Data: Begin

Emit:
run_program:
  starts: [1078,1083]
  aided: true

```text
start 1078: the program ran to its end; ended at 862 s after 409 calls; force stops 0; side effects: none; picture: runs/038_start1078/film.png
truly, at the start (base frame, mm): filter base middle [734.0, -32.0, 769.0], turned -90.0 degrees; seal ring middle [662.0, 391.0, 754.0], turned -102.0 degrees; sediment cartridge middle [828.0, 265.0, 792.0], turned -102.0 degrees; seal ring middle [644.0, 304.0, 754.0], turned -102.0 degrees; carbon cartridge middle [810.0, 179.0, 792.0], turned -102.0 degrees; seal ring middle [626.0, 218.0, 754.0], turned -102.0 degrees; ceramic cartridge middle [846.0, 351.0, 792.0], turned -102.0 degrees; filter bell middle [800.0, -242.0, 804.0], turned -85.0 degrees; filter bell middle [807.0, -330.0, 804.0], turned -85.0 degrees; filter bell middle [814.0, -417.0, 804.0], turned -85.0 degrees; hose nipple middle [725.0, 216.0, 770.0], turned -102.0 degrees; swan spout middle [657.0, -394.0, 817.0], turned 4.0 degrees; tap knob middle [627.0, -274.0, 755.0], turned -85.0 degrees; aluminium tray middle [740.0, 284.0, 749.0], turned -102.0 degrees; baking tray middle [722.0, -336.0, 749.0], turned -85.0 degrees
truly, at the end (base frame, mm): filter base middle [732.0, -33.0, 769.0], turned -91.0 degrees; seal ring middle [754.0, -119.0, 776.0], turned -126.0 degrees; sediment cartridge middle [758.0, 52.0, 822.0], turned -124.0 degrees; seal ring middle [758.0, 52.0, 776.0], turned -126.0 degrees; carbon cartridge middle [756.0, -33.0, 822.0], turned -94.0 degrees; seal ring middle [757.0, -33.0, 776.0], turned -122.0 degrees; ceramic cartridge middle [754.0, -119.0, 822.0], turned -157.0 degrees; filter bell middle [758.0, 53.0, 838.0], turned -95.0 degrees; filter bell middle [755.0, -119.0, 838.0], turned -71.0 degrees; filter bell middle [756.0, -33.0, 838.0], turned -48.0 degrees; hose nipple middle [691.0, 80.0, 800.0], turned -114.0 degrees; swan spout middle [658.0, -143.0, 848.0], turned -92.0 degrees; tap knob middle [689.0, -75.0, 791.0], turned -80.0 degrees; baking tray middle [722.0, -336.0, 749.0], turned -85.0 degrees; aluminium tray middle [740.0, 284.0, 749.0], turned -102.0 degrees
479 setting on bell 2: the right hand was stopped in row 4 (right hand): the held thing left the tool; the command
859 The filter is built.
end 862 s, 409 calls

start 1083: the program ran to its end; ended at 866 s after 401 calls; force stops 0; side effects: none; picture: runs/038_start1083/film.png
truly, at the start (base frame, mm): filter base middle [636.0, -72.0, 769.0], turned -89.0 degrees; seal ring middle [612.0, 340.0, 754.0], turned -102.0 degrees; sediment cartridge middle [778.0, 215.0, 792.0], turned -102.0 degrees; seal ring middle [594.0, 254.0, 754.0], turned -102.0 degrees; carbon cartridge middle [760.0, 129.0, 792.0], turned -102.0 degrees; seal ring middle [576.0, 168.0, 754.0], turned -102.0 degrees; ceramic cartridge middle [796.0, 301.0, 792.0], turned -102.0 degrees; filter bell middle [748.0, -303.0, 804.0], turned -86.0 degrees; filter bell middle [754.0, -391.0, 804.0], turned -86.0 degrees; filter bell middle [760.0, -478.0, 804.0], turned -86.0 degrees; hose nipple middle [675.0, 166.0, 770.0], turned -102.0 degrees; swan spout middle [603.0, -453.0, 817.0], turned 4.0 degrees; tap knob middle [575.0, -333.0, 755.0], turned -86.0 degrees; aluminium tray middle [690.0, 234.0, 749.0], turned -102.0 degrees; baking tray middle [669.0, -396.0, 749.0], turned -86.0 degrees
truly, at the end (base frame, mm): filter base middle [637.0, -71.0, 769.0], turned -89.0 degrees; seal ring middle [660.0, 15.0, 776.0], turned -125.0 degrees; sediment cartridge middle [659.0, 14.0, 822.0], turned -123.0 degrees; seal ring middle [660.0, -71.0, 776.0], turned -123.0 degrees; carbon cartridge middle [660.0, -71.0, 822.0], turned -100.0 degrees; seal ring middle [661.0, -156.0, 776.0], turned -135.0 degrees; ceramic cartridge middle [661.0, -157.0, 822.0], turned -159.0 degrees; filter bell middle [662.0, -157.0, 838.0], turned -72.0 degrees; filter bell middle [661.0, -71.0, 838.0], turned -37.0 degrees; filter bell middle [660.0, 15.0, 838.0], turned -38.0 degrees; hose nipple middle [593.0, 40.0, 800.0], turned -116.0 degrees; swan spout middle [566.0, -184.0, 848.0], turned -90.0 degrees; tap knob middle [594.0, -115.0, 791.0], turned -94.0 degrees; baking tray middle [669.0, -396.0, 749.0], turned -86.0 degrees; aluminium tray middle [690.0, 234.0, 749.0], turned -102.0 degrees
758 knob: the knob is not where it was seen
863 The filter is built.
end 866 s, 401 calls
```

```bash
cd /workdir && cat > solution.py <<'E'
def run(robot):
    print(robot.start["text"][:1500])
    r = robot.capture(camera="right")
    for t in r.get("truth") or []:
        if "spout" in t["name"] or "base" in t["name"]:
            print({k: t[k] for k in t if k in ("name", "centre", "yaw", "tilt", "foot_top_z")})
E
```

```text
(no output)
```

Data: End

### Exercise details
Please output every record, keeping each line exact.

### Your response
Emit:
run_program:
  starts: [1078,1083]
  aided: true

```text
start 1078: the program ran to its end; ended at 862 s after 409 calls; force stops 0; side effects: none; picture: runs/038_start1078/film.png
truly, at the start (base frame, mm): filter base middle [734.0, -32.0, 769.0], turned -90.0 degrees; seal ring middle [662.0, 391.0, 754.0], turned -102.0 degrees; sediment cartridge middle [828.0, 265.0, 792.0], turned -102.0 degrees; seal ring middle [644.0, 304.0, 754.0], turned -102.0 degrees; carbon cartridge middle [810.0, 179.0, 792.0], turned -102.0 degrees; seal ring middle [626.0, 218.0, 754.0], turned -102.0 degrees; ceramic cartridge middle [846.0, 351.0, 792.0], turned -102.0 degrees; filter bell middle [800.0, -242.0, 804.0], turned -85.0 degrees; filter bell middle [807.0, -330.0, 804.0], turned -85.0 degrees; filter bell middle [814.0, -417.0, 804.0], turned -85.0 degrees; hose nipple middle [725.0, 216.0, 770.0], turned -102.0 degrees; swan spout middle [657.0, -394.0, 817.0], turned 4.0 degrees; tap knob middle [627.0, -274.0, 755.0], turned -85.0 degrees; aluminium tray middle [740.0, 284.0, 749.0], turned -102.0 degrees; baking tray middle [722.0, -336.0, 749.0], turned -85.0 degrees
truly, at the end (base frame, mm): filter base middle [732.0, -33.0, 769.0], turned -91.0 degrees; seal ring middle [754.0, -119.0, 776.0], turned -126.0 degrees; sediment cartridge middle [758.0, 52.0, 822.0], turned -124.0 degrees; seal ring middle [758.0, 52.0, 776.0], turned -126.0 degrees; carbon cartridge middle [756.0, -33.0, 822.0], turned -94.0 degrees; seal ring middle [757.0, -33.0, 776.0], turned -122.0 degrees; ceramic cartridge middle [754.0, -119.0, 822.0], turned -157.0 degrees; filter bell middle [758.0, 53.0, 838.0], turned -95.0 degrees; filter bell middle [755.0, -119.0, 838.0], turned -71.0 degrees; filter bell middle [756.0, -33.0, 838.0], turned -48.0 degrees; hose nipple middle [691.0, 80.0, 800.0], turned -114.0 degrees; swan spout middle [658.0, -143.0, 848.0], turned -92.0 degrees; tap knob middle [689.0, -75.0, 791.0], turned -80.0 degrees; baking tray middle [722.0, -336.0, 749.0], turned -85.0 degrees; aluminium tray middle [740.0, 284.0, 749.0], turned -102.0 degrees
479 setting on bell 2: the right hand was stopped in row 4 (right hand): the held thing left the tool; the command
859 The filter is built.
end 862 s, 409 calls

start 1083: the program ran to its end; ended at 866 s after 401 calls; force stops 0; side effects: none; picture: runs/038_start1083/film.png
truly, at the start (base frame, mm): filter base middle [636.0, -72.0, 769.0], turned -89.0 degrees; seal ring middle [612.0, 340.0, 754.0], turned -102.0 degrees; sediment cartridge middle [778.0, 215.0, 792.0], turned -102.0 degrees; seal ring middle [594.0, 254.0, 754.0], turned -102.0 degrees; carbon cartridge middle [760.0, 129.0, 792.0], turned -102.0 degrees; seal ring middle [576.0, 168.0, 754.0], turned -102.0 degrees; ceramic cartridge middle [796.0, 301.0, 792.0], turned -102.0 degrees; filter bell middle [748.0, -303.0, 804.0], turned -86.0 degrees; filter bell middle [754.0, -391.0, 804.0], turned -86.0 degrees; filter bell middle [760.0, -478.0, 804.0], turned -86.0 degrees; hose nipple middle [675.0, 166.0, 770.0], turned -102.0 degrees; swan spout middle [603.0, -453.0, 817.0], turned 4.0 degrees; tap knob middle [575.0, -333.0, 755.0], turned -86.0 degrees; aluminium tray middle [690.0, 234.0, 749.0], turned -102.0 degrees; baking tray middle [669.0, -396.0, 749.0], turned -86.0 degrees
truly, at the end (base frame, mm): filter base middle [637.0, -71.0, 769.0], turned -89.0 degrees; seal ring middle [660.0, 15.0, 776.0], turned -125.0 degrees; sediment cartridge middle [659.0, 14.0, 822.0], turned -123.0 degrees; seal ring middle [660.0, -71.0, 776.0], turned -123.0 degrees; carbon cartridge middle [660.0, -71.0, 822.0], turned -100.0 degrees; seal ring middle [661.0, -156.0, 776.0], turned -135.0 degrees; ceramic cartridge middle [661.0, -157.0, 822.0], turned -159.0 degrees; filter bell middle [662.0, -157.0, 838.0], turned -72.0 degrees; filter bell middle [661.0, -71.0, 838.0], turned -37.0 degrees; filter bell middle [660.0, 15.0, 838.0], turned -38.0 degrees; hose nipple middle [593.0, 40.0, 800.0], turned -116.0 degrees; swan spout middle [566.0, -184.0, 848.0], turned -90.0 degrees; tap knob middle [594.0, -115.0, 791.0], turned -94.0 degrees; baking tray middle [669.0, -396.0, 749.0], turned -86.0 degrees; aluminium tray middle [690.0, 234.0, 749.0], turned -102.0 degrees
758 knob: the knob is not where it was seen
863 The filter is built.
end 866 s, 401 calls
```

```bash
cd /workdir && cat > solution.py <<'E'
def run(robot):
    print(robot.start["text"][:1500])
    r = robot.capture(camera="right")
    for t in r.get("truth") or []:
        if "spout" in t["name"] or "base" in t["name"]:
            print({k: t[k] for k in t if k in ("name", "centre", "yaw", "tilt", "foot_top_z")})
E
```

```text
(no output)
```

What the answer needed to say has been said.